Looking to add new technology along LAC: Army Chief

India is thinking about putting in a number of new technologies at the Line of Actual Control (LAC) with China. These include a variety of drones for intelligence, reconnaissance, and surveillance, loitering munitions, counter drones with different soft and hard kill options, and a number of AI-based systems to better understand images, detect intrusion, and do quantum computing. Army Chief General Manoj Pande told a group of journalists on the Line of Actual Control (LAC) that India is thinking about

In response to a question from The Deccan Era, Gen. Pande talked about how important micro, mini, tactical, and long-range drones that the Army bought through emergency procurements are. He also said that the focus has been on counter-drone technologies, such as drone spoofers and hand-held drone jammers.

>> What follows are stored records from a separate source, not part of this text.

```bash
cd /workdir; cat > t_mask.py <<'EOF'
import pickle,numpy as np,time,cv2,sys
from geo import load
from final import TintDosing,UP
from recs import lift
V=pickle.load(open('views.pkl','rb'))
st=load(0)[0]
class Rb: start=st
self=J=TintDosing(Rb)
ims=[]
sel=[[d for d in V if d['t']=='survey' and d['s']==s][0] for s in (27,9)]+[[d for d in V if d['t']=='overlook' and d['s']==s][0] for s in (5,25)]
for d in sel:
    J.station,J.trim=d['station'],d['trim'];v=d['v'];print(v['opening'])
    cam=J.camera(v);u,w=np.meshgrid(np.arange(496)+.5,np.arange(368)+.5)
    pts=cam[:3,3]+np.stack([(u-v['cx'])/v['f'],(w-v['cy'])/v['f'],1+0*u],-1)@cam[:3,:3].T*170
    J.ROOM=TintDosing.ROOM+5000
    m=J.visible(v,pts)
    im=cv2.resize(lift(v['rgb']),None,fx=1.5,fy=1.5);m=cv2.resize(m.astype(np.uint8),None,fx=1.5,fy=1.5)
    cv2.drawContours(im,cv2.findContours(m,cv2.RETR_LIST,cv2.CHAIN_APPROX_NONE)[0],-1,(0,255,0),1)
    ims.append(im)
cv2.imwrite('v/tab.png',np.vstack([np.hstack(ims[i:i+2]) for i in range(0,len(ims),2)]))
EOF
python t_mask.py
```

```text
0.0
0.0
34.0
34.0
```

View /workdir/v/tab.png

“We are looking at more soft-kill and hard-kill options to fight drones and even swarm drones,” he said, adding that the Army is looking for some good options among the loitering munitions it wants to buy.

“There are a few projects going on right now where we are looking at AI to help us understand satellite images better. “Getting information is no longer the hard part. Now, the hard part is putting it all together,” he said. He said that the niche technologies can be brought in through different ways, such as iDEX and Make 2 projects.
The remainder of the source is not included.